Miles de personas, entre ellas las máximas autoridades españolas, participan hoy en una manifestación que recorre Barcelona contra el terrorismo y en apoyo de las víctimas de los atentados yihadistas cometidos la semana pasada en la región de Cataluña.
Encabeza la representación institucional el rey de España, a quien acompañan el jefe del Gobierno español, Mariano Rajoy, el presidente de Cataluña, Carles Puigdemont, y la alcaldesa de Barcelona, Ada Colau, entre otros.
Una única pancarta con el lema en catalán "No tinc por" ("No tengo miedo") abre la manifestación, que acabará en la Plaza de Cataluña, justo al lado de La Rambla, el lugar donde uno de los terroristas atropelló a decenas de personas con un furgoneta el 17 de agosto y causó 13 muertos y más de cien heridos.
La manifestación, que comenzó a las 18.00 horas locales (16.00 GMT), fue convocada por el Ayuntamiento de Barcelona y el Gobierno regional de Cataluña.
Llevan la pancarta miembros de los cuerpos de seguridad, servicios de emergencias, comunidades musulmanas y asociaciones vecinales, ciudadanas y comerciales y grupos profesionales que ayudaron a las víctimas en un primer momento.
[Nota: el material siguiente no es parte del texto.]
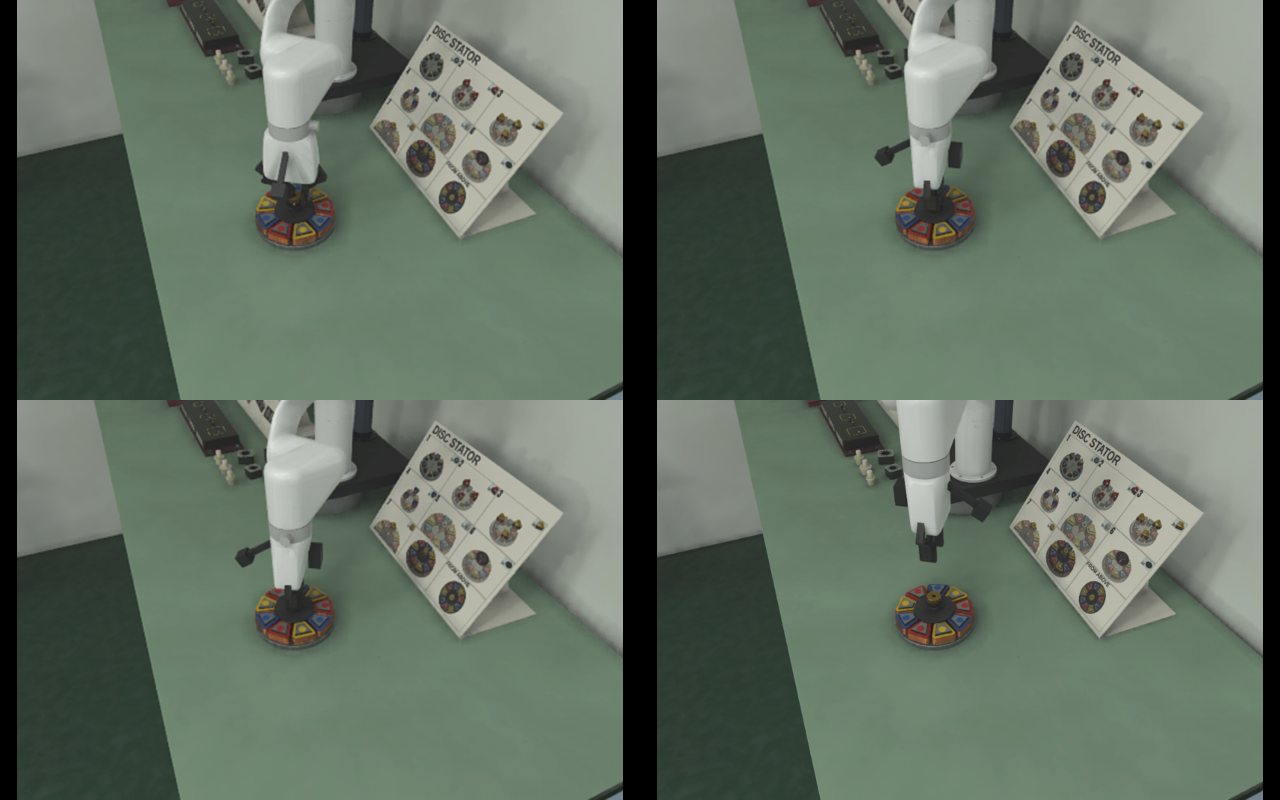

Tras la cabecera desfilan familiares de víctimas de los atentados de Barcelona y Cambrils -que causaron en total 15 muertos y más de cien heridos- y una delegación de organizaciones que trabajan a favor de la paz, contra el racismo y en defensa de los derechos humanos.
A continuación caminan los representantes de las más altas instituciones del Estado español, Cataluña, resto de regiones y principales ciudades de España, así como líderes de los partidos políticos.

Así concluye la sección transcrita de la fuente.